Perhaps the scariest thing about gaming addiction is the age at which addicts become hooked. Most drug or alcohol abusers at least reach their teens before becoming addicted. As Ian Williamson, a child and adolescent analyst in London points out, these youngsters are more vulnerable.

"Part of growing up is managing complicated feelings about identity, separation from the family, sexuality, and with that often comes sadness," he says. "If you can blank that all out by laying waste to a virtual world, then the developmental processes are shelved."
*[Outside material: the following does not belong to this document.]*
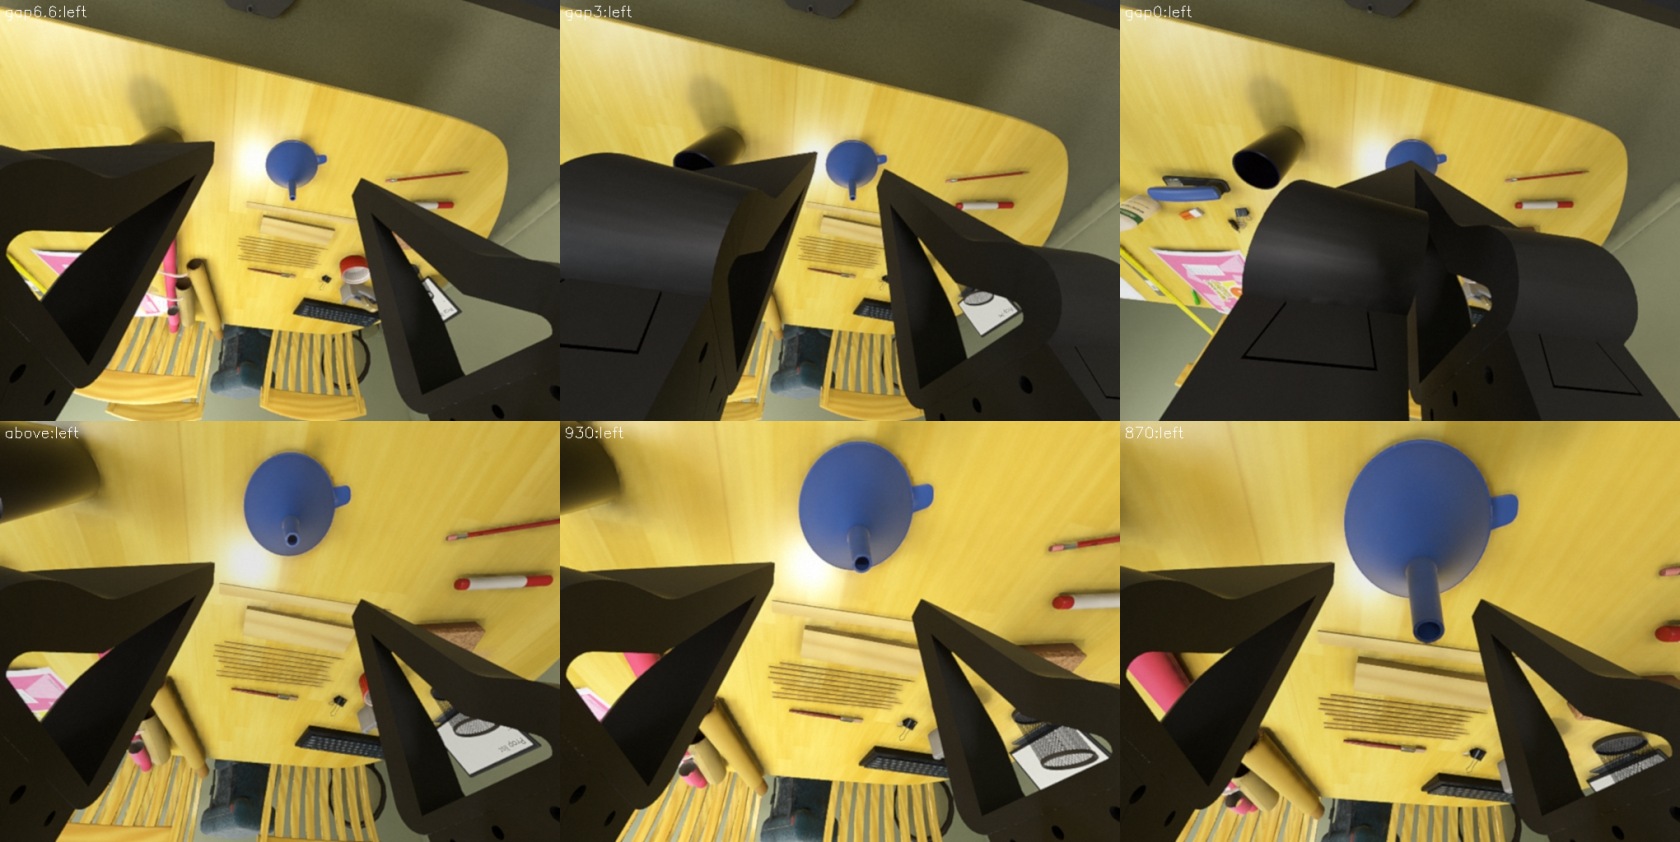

Bakker says he knows six-year-old gamers who are not playing with their friends any more. "We're going to get a whole new breed of addict in their crucial development years," he says. "I see boys from as young as six, although we have only treated them from 14 upwards. They become very, very isolated and have no social skills. I've heard terrible stories of physical violence at home when their parents have taken away their power cables."

Roderick Tobi, from Haarlem, not far from Amsterdam, started gaming at 12. It was an escape from a difficult reality that included a liver condition and several allergies that necessitated regular visits to hospital. In the world of video games, he says, he could become "a character with no defects". "I felt compelled to play more and more," Tobi, now 20, says. "[After]I graduated from school - I could have got higher grades - I got up at 2pm, played until 5pm, had 'breakfast', played until eight, had 'lunch' with my parents - their dinner - played until 11, then ate my dinner, then played until 6am. My mother used to cry. At one point I was so angry with my parents for telling me to stop, I threw the vacuum cleaner out of a window."

When he arrived at the centre, Tobi was incapable of expressing any emotion except anger and unable to look after himself in any adult sense at all. Having undergone treatment for six months, he now has a job waiting for him back home, as a rubbish collector. "Not something I want to do for the rest of my life. I'd like to do photography." He is looking forward to rebuilding his relationship with his parents, making up to them, and to spending time with family, friends … and people.